If we could reduce the cost of early stage digital innovations by creating a culture of reuse; if we could increase our confidence in the need for investment by proving demand for new services (having evidenced use with what already exists), then we can begin to create the speed and scale of impact that digital has created in other parts of our lives.

Of course, this isn’t just about the digital tools, but the underpinning research too. Sharing, and searching for that which exists, increases the pace of innovation, and the effectiveness of our collective work. See our most recent blog for more on this!

Our challenge: to both share our products/outputs in reusable formats (whether as research, APIs, open data, quick wins etc), but also to develop the habits of reuse: searching for, tweaking and testing that which already exists (and giving credit to the work that has gone before).

2. User led, and test-driven development

At the heart of creating effective digital products and services is ensuring that it has ‘product-market fit’. That means the thing being created attracts users in a way that generates income. Startups continually test this fit, changing the product, the language and/or the price until the fit is made. Digital offers a unique way to do this easily, and relatively cheaply — providing cheap digital tools backed up by analytics programs to see how people behave with your new product.

Our Fusilier charities take a user led, test-driven approach to everything they create

In Fuse we test/talk with five people from day three, and aim to create prototypes to understand people’s behaviour with our ideas as quickly as possible. This test-driven approach continues throughout the three month programme and is baked into ongoing product development — ensuring that the products created meet the choice making and usage behaviours of our audience.

This isn’t just about taking a test-driven approach to development but places the users at the heart of development — even more so than many traditional co-design approaches.

Whilst we employ many co-design and participatory design techniques, all development within test-driven development responds to user’s actions rather than articulated desires. In this way their ideas, demands and behaviours are central to the work of the professional development team.

A lot has been written about test-driven and lean development — but at the heart it is about building confidence in your product/service because of the way people use it. That means getting a product into their hands as quickly as possible, rather than spending too long designing what you think is most needed/wanted.
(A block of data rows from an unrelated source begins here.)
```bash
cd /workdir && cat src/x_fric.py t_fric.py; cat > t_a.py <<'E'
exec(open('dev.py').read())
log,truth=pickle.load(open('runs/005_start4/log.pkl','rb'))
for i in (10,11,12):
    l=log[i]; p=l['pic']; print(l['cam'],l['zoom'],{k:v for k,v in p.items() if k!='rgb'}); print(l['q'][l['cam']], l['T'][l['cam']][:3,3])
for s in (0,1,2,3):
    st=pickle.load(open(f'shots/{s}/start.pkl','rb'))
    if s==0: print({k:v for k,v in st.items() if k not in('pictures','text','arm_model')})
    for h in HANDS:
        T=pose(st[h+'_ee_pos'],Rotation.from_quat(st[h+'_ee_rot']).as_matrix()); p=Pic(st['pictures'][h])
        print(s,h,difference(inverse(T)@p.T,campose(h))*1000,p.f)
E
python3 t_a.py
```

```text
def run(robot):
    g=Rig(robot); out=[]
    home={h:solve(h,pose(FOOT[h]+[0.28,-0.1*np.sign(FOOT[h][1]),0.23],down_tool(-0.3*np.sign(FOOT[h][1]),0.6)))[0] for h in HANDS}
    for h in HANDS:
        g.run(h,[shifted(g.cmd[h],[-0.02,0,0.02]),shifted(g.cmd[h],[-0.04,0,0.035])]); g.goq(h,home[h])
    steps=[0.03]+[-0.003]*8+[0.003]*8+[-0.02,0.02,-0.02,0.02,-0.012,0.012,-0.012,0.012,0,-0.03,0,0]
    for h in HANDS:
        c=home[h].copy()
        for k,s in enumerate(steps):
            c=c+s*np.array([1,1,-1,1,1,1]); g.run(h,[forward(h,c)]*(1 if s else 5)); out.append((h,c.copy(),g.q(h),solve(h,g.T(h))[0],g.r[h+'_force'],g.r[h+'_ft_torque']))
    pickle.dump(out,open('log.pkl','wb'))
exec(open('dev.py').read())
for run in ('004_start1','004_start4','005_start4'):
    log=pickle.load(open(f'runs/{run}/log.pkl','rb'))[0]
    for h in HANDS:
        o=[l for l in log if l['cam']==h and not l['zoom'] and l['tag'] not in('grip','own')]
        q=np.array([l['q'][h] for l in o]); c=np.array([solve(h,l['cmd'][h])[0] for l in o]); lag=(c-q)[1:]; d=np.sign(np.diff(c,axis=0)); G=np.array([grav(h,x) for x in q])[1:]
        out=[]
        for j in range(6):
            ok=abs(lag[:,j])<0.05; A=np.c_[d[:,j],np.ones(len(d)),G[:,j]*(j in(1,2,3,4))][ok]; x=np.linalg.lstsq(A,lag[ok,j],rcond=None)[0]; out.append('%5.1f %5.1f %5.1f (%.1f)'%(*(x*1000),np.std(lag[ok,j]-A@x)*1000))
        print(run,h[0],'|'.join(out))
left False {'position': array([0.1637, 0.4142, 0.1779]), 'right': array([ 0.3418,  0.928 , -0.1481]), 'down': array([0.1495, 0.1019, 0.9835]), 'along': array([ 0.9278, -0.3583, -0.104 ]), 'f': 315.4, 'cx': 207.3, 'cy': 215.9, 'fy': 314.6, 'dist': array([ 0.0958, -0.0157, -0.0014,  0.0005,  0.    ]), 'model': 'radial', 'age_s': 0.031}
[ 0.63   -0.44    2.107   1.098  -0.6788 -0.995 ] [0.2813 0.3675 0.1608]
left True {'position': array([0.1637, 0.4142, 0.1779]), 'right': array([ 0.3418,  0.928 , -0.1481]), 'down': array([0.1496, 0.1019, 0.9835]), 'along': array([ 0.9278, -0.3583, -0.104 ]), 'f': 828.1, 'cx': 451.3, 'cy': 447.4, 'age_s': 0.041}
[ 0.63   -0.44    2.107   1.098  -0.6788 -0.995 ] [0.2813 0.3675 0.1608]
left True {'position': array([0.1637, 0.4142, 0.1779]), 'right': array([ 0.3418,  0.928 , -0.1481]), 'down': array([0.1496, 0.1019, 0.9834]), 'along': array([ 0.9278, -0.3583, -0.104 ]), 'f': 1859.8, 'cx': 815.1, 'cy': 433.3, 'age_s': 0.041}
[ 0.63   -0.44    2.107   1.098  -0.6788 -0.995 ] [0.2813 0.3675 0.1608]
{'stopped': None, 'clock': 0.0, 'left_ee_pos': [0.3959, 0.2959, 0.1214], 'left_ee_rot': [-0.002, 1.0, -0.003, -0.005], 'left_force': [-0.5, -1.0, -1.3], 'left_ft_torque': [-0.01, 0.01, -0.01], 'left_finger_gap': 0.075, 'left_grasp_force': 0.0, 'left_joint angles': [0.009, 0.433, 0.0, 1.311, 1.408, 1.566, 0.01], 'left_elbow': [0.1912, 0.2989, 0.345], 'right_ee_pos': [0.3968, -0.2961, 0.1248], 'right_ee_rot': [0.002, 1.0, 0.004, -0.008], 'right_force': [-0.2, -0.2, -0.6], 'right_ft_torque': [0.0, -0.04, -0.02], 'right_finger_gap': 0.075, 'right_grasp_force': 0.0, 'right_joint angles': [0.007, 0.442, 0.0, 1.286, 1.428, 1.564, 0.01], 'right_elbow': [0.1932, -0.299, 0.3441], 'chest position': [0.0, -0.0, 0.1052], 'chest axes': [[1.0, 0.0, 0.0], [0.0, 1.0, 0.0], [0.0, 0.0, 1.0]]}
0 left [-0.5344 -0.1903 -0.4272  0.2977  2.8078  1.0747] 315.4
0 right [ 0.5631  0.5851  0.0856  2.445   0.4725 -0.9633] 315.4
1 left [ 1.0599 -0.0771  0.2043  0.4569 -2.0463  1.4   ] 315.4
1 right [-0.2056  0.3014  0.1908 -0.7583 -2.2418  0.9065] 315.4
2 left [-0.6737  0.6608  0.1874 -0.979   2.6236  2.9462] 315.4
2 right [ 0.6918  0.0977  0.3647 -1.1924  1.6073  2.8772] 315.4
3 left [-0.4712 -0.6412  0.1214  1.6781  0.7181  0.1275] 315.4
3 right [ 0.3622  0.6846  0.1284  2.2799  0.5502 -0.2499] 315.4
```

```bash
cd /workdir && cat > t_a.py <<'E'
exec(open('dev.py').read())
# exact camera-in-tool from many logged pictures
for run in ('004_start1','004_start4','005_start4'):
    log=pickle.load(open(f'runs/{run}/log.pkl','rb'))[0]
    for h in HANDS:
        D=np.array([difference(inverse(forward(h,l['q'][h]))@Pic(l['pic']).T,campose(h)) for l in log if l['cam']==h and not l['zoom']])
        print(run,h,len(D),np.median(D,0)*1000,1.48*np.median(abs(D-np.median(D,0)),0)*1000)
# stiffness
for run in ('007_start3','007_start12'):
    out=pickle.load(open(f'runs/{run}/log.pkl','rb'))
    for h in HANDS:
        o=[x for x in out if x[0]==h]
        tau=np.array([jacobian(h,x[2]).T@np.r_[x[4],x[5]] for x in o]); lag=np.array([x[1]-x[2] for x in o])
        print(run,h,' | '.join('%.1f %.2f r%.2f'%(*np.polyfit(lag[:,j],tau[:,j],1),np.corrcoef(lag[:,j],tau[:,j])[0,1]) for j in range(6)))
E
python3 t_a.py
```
Our challenge: to ensure all products, services and programmes are built around a test-driven and user-led process.

3. Creating three strands of value

We’ve written lots (along with the brilliant team at Shift) about the vital need for every tech for good project/venture to focus on building three types of value: social value; financial value, and user value. Without articulating and developing all of these strands of value, the whole approach will fail — so it’s vital to explore and build each of these values from the start.

The ‘triple helix’: Social value, financial value and user value

We’ve written about the theory, and the practical implications, so settle down with a cuppa and look through it. The key points include recognising that social value will only be achieved when a product/service is created in a way that people actively choose to use it (creating user value); that you’ll need to identify relevant metrics to test (and give you confidence) that these values are being realised — or that they have the potential to be realised, and that each of these value can only be evidenced based on their stage of development and stability.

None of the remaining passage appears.